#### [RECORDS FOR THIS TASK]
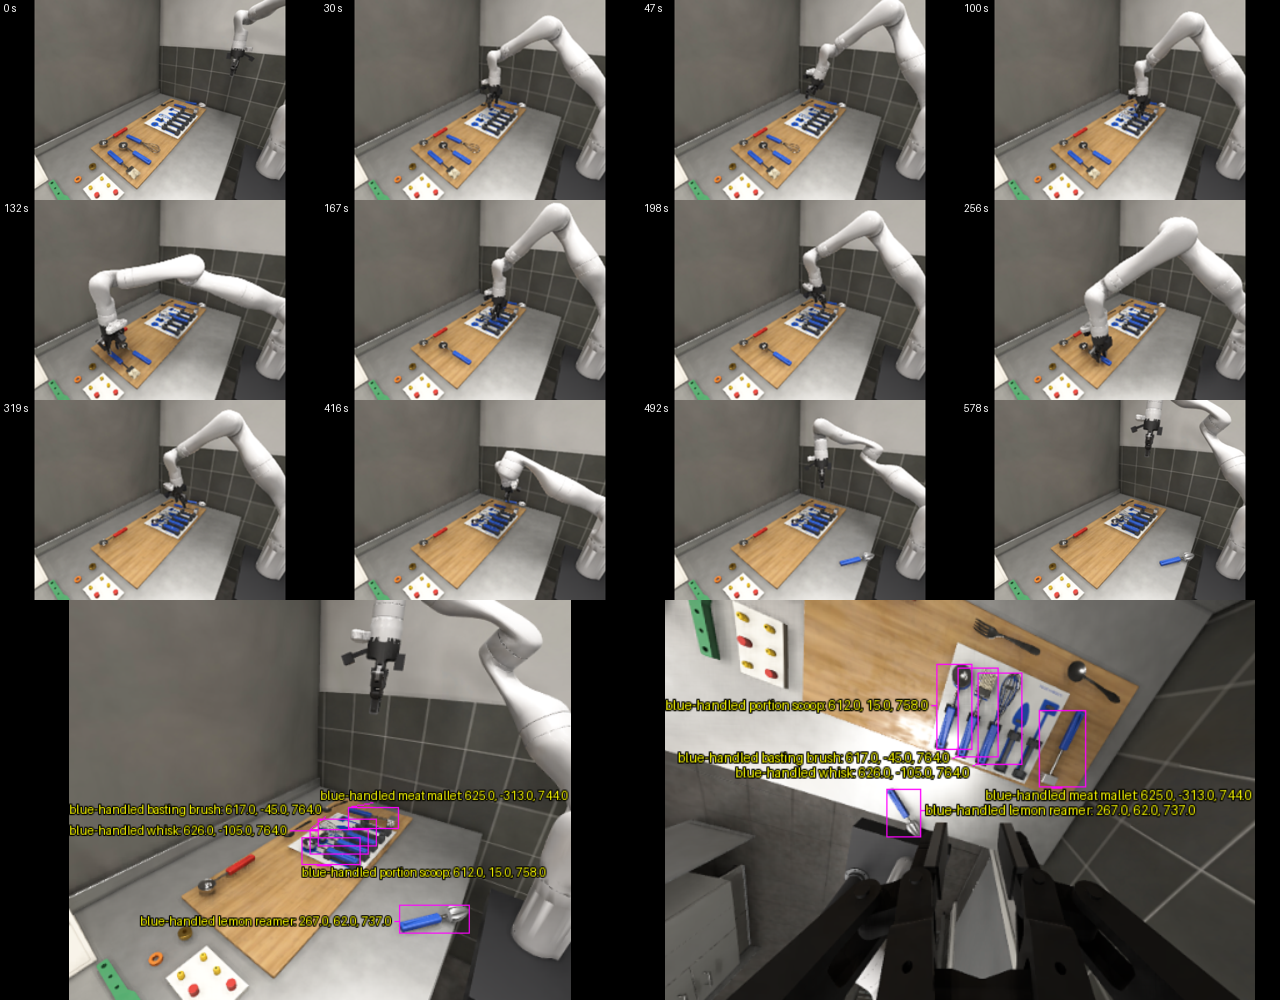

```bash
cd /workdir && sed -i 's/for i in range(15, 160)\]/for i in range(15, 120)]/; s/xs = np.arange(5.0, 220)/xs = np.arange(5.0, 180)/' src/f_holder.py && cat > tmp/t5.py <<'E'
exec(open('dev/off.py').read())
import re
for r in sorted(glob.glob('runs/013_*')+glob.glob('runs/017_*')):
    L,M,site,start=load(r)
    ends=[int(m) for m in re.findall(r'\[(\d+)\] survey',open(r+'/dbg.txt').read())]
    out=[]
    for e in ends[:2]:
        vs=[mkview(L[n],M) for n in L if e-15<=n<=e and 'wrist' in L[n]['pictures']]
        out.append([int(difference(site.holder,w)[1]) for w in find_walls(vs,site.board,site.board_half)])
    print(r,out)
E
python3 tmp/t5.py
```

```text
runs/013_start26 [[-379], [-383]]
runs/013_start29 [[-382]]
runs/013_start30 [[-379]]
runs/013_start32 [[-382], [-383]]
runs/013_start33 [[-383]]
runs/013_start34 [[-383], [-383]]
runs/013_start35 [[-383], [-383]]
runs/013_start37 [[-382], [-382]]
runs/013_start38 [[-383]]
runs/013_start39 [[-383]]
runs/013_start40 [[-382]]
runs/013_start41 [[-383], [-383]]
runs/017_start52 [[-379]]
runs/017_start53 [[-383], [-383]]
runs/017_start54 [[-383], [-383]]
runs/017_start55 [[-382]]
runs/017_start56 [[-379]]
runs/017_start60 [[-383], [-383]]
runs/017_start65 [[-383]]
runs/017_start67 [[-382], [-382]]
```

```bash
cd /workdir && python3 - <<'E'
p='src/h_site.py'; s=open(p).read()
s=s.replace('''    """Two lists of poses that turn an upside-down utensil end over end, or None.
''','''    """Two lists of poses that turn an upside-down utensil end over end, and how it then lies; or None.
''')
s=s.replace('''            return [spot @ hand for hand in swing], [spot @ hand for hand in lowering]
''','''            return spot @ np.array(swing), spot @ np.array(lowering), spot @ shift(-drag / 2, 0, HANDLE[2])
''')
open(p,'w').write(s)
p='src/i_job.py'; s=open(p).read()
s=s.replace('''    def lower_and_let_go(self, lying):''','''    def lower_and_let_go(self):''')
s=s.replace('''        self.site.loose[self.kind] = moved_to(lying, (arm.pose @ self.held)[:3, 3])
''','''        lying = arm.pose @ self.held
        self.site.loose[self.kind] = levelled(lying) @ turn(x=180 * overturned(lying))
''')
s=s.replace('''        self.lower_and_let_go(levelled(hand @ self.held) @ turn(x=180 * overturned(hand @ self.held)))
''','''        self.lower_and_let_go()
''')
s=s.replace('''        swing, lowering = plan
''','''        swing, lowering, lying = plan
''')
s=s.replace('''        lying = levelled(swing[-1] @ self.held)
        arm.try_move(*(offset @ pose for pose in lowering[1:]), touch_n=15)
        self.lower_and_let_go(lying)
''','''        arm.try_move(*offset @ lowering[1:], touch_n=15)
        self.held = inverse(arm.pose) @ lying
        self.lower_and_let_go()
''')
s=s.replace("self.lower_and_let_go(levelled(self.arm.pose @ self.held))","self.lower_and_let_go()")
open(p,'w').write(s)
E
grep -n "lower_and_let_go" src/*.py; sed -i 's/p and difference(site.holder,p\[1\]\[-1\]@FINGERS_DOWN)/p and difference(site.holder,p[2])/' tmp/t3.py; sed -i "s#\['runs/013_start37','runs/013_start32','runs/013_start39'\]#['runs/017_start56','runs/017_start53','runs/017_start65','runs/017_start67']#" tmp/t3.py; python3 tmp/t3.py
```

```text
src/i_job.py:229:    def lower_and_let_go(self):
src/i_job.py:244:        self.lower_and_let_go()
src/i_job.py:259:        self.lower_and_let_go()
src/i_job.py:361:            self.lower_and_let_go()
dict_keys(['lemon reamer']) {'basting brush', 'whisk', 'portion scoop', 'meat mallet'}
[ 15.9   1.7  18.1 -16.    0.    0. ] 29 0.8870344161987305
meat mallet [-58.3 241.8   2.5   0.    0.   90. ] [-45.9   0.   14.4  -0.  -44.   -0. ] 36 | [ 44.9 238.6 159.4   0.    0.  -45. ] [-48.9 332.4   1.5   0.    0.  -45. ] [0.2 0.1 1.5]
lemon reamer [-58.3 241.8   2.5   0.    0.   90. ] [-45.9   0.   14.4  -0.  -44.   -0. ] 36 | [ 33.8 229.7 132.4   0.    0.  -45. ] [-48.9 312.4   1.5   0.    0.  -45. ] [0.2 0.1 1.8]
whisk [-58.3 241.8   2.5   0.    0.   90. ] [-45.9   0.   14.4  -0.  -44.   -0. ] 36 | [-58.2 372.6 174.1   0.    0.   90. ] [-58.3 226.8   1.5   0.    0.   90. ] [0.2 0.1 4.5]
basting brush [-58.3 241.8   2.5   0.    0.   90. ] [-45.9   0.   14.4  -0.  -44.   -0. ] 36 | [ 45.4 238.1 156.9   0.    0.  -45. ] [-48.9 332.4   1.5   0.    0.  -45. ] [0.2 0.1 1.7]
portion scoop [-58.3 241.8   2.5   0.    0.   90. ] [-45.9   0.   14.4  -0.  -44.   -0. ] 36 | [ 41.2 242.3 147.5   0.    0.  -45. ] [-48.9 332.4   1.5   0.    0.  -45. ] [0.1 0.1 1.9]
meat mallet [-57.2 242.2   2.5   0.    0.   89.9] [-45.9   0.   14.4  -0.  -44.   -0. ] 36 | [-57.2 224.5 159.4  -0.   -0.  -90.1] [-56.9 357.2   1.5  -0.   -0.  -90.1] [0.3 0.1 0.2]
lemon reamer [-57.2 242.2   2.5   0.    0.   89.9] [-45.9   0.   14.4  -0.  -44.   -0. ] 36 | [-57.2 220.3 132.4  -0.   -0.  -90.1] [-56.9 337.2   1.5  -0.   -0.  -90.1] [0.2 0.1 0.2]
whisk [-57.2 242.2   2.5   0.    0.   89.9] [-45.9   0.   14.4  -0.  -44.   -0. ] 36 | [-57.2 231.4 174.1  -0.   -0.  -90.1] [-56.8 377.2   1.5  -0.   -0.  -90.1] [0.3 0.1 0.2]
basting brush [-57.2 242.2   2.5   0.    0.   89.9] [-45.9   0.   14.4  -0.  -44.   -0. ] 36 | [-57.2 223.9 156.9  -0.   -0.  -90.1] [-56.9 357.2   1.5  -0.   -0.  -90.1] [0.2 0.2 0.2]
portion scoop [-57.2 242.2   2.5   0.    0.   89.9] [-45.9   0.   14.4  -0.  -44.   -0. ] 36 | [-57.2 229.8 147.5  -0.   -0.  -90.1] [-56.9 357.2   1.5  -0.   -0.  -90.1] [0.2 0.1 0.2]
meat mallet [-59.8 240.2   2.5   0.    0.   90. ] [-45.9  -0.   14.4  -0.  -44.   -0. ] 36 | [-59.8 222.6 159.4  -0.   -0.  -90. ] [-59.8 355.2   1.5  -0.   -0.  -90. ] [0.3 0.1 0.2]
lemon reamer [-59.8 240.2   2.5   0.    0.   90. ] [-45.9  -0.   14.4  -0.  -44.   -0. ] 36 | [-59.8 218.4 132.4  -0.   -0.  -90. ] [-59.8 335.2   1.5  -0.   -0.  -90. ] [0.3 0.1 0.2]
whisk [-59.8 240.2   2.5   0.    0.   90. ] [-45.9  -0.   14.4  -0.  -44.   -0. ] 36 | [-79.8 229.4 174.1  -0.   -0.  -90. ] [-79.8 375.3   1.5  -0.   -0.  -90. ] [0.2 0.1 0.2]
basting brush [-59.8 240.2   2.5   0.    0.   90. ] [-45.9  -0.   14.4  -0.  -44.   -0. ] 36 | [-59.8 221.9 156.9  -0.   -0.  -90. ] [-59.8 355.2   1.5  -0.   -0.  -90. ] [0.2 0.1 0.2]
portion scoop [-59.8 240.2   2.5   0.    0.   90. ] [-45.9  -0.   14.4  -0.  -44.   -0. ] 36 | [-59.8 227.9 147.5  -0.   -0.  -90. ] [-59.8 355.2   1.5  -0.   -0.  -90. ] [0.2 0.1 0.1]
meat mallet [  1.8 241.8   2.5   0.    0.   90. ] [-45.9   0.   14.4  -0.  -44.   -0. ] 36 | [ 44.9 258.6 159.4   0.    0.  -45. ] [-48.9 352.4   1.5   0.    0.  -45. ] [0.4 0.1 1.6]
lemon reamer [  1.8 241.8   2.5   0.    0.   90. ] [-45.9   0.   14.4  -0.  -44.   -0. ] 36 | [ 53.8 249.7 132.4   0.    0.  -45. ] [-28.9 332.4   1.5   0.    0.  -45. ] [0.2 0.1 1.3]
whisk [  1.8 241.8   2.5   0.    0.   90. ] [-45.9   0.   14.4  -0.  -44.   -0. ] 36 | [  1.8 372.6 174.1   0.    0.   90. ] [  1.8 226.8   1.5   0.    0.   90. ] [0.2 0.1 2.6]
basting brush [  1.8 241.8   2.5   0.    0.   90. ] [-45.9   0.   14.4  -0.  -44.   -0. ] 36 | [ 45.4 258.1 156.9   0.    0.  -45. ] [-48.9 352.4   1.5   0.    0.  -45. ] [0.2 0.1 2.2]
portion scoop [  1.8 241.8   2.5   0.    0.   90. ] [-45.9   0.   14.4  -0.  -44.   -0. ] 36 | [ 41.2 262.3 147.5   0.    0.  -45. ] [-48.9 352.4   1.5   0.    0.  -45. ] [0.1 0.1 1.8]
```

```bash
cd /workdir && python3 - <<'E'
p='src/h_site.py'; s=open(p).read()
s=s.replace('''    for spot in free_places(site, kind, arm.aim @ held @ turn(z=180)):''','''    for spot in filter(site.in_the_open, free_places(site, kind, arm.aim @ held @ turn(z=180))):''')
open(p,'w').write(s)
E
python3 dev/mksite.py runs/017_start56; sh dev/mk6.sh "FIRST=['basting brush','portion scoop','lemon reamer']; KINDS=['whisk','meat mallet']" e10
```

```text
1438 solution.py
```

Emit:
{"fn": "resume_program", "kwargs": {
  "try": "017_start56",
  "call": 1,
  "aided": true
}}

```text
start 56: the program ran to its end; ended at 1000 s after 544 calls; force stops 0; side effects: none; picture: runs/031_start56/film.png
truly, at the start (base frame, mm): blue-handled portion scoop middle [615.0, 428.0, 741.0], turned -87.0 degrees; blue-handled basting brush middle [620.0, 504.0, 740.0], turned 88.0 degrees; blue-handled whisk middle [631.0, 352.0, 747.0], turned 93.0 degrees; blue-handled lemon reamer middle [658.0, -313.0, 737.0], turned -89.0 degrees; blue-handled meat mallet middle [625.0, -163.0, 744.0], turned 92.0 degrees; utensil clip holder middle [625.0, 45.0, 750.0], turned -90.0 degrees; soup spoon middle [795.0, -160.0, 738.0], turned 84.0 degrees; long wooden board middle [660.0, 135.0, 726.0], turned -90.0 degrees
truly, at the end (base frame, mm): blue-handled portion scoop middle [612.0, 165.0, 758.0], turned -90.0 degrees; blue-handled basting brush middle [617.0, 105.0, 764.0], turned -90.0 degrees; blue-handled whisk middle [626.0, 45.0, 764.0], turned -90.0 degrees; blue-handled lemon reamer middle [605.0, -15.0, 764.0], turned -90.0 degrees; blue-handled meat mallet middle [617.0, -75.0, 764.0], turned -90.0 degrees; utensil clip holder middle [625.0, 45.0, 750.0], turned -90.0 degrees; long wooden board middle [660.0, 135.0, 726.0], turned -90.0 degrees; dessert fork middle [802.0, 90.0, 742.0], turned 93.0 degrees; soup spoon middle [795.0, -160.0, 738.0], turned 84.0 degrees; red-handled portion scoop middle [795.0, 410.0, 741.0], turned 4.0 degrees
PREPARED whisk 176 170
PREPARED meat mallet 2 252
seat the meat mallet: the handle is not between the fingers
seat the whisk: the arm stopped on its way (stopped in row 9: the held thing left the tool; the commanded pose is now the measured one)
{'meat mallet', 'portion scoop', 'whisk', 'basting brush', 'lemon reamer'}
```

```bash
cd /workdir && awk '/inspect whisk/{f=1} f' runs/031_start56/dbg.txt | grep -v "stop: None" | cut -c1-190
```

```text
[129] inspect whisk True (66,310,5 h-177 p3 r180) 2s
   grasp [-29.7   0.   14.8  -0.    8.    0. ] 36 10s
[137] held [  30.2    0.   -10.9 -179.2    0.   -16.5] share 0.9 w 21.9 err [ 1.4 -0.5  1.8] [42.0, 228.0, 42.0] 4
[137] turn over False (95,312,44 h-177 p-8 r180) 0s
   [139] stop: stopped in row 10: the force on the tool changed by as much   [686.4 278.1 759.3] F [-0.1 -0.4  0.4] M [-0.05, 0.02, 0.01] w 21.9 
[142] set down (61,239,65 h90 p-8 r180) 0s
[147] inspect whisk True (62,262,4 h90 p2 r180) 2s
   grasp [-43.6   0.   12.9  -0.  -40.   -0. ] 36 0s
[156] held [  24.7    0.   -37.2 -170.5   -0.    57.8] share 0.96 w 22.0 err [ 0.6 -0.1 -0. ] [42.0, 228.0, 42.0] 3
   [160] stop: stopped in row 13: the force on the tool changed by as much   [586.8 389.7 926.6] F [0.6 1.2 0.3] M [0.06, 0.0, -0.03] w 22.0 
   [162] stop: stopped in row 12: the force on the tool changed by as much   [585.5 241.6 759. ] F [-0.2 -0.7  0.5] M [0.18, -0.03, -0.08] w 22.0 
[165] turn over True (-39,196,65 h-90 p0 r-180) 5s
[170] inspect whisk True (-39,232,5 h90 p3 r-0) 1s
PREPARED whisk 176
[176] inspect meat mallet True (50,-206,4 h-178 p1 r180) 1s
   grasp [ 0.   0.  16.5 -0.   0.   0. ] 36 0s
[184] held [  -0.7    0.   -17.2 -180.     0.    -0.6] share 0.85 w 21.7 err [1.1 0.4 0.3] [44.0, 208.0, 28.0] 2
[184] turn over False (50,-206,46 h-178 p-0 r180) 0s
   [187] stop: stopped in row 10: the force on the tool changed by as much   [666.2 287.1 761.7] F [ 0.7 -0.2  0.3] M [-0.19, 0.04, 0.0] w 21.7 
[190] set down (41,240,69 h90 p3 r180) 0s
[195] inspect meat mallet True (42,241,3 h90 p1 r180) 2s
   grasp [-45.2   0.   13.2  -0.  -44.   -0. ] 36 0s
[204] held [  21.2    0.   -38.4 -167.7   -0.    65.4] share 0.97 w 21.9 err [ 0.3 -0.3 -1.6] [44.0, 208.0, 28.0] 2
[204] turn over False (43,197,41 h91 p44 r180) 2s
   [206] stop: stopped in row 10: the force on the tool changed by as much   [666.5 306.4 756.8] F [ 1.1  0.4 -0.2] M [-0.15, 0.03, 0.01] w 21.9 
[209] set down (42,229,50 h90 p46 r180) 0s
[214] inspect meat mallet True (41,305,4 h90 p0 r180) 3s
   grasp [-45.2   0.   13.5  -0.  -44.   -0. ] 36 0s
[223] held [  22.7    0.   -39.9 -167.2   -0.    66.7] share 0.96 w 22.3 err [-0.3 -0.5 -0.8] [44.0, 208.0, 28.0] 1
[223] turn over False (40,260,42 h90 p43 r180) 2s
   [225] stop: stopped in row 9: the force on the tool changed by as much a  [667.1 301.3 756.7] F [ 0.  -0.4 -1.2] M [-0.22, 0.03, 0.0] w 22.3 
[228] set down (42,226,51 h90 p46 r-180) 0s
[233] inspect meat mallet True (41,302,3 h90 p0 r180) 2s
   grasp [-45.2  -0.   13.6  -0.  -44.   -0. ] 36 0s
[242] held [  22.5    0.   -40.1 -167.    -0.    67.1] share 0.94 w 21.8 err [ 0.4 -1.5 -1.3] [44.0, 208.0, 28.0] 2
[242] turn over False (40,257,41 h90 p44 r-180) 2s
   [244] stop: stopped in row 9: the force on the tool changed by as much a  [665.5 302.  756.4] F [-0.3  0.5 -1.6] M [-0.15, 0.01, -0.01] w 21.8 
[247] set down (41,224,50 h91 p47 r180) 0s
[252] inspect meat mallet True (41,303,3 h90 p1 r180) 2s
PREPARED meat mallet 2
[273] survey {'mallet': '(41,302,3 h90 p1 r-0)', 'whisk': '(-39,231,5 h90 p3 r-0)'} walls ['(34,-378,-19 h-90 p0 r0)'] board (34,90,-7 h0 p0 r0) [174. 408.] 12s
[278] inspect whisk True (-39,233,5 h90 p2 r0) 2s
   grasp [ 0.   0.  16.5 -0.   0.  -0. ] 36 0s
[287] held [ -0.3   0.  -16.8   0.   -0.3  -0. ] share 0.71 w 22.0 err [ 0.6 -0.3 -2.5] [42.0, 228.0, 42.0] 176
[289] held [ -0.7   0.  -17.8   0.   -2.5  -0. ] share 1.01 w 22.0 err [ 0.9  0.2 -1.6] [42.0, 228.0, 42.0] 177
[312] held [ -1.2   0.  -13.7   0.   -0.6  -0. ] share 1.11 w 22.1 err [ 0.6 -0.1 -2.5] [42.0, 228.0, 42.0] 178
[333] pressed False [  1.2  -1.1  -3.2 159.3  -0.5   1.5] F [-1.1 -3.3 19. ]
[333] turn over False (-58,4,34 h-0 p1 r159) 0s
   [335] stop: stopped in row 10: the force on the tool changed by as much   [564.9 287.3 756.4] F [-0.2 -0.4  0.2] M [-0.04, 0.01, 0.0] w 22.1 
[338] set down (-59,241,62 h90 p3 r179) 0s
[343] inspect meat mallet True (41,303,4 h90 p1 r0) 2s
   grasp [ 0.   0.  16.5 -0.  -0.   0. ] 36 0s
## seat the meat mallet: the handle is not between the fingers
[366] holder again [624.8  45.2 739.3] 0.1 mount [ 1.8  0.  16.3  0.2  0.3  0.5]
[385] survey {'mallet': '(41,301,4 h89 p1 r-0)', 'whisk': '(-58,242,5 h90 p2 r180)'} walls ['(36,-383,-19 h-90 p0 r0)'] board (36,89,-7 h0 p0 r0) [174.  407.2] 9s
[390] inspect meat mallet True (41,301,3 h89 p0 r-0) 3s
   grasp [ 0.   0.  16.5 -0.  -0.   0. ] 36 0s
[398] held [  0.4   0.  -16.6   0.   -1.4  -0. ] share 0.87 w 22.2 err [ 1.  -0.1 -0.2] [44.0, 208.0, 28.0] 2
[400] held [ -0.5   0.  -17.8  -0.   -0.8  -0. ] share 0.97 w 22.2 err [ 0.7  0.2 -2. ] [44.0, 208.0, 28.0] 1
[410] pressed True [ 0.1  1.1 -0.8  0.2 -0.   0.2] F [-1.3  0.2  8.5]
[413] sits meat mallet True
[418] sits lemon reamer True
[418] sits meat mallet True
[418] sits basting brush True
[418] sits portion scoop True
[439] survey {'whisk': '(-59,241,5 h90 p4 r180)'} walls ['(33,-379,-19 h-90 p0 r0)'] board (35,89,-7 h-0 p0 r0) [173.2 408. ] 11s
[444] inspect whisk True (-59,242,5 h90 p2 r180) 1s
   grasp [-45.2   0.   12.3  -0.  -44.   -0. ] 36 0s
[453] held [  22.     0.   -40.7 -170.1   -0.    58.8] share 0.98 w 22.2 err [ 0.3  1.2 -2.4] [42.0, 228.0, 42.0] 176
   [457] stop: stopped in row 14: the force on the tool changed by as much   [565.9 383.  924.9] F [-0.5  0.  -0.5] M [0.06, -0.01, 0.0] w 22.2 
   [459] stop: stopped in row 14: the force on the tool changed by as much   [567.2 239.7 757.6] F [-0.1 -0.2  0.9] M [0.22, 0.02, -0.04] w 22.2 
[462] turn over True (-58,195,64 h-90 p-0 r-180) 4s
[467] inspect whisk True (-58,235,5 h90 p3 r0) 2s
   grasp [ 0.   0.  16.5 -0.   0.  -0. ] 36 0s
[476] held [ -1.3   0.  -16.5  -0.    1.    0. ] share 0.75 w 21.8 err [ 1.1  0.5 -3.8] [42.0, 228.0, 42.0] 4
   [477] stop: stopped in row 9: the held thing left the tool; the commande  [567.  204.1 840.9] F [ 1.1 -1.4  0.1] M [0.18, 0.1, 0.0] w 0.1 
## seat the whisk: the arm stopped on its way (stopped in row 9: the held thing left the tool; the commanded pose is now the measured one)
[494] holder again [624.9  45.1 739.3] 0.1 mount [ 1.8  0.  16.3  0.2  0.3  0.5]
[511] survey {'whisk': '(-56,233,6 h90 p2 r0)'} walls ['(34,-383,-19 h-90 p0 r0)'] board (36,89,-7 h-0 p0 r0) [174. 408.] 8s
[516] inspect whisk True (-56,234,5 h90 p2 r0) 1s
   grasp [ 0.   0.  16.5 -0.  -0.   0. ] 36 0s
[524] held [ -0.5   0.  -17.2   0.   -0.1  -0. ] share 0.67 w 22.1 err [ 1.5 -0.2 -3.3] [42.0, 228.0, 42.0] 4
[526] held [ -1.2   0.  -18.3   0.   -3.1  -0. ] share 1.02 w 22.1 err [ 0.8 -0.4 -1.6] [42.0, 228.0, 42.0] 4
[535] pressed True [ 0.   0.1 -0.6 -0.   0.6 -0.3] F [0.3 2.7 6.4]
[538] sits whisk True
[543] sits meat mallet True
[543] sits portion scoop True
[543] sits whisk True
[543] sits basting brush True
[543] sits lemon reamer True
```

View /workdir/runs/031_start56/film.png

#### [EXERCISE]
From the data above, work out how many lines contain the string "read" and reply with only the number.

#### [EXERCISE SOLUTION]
5